Didn’t realise Notion was being used to write blog posts too. It does make quite a bit of sense to use the same interface to take notes and then occasionally combine and refine those into a blog post.
Here's the state of the art https://paperswithcode.com/sota/multivariate-time-series-for...
Was prepared for an introduction to some novel never-before-seen method near the end, but this was a nice and well-structured summary regardless! Wanted to tack on a couple of questions/thoughts:
1. Is the author familiar with all of the recent work around neural differential equations? Latent (Neural) ODEs[1] and Neural Controlled Differential Equations[2] are already able to match or exceed the performance of GRU-D when working with certain sparse and irregularly-sampled time series.

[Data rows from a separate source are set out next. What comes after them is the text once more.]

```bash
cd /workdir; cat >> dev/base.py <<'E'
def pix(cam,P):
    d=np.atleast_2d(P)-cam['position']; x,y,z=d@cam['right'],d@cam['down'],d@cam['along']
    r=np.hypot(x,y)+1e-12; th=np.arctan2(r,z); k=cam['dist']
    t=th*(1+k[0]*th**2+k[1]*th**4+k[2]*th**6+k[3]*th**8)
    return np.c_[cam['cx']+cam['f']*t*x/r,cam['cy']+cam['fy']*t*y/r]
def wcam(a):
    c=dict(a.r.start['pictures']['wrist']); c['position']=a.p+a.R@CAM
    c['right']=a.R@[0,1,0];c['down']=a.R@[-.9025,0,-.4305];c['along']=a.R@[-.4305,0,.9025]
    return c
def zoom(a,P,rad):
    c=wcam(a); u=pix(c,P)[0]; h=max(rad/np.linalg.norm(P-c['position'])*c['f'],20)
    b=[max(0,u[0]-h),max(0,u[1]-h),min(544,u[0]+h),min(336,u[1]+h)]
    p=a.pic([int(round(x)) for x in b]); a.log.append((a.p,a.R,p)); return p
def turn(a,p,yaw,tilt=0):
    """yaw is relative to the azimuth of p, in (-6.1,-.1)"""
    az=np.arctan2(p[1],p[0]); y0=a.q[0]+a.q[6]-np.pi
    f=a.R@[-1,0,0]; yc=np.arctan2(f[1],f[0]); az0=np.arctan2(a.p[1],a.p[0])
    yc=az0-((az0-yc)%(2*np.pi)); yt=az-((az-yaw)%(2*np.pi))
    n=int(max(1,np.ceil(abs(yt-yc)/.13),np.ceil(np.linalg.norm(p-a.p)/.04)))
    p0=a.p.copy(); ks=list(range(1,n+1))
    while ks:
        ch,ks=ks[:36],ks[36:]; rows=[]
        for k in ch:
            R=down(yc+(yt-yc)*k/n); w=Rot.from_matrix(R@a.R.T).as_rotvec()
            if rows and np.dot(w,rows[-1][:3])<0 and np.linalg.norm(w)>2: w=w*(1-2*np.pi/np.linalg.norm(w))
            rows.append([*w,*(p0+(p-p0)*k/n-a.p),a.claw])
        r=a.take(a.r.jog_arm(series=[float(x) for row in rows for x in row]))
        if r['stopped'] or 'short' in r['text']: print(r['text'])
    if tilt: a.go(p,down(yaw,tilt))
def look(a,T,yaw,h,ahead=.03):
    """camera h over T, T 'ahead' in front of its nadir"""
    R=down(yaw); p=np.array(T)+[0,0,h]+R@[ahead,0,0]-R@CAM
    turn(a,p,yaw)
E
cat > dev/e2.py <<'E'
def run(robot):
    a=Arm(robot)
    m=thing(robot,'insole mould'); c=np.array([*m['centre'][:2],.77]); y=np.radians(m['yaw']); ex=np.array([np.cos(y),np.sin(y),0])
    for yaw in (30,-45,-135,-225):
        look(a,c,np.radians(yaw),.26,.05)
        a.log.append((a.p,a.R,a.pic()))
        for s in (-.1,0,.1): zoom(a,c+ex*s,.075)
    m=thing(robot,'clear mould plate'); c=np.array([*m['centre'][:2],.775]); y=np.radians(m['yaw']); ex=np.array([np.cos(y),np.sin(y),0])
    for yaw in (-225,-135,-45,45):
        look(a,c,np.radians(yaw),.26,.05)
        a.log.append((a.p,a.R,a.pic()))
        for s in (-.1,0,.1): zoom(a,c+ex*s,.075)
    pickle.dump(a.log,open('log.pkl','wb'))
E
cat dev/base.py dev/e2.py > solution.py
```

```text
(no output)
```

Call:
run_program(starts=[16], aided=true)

2. More of a nitpick, but most of the models covered as working with EHR data are using clinical data instead of raw physiological signals. For example, measurements from a high-frequency physiological waveform such as an ECG are usually synthesized into something like a per-minute heart rate in a medical record. Most research working with physiological signals directly is using either traditional signal processing approaches or some form of CNN (this includes 1-D resnets and wavenet-like architectures). RNNs do pop up occasionally when dealing with dramatically downsampled signals, but seem to suffer pretty badly from catastrophic forgetting and other issues when run on longer, higher-frequency data.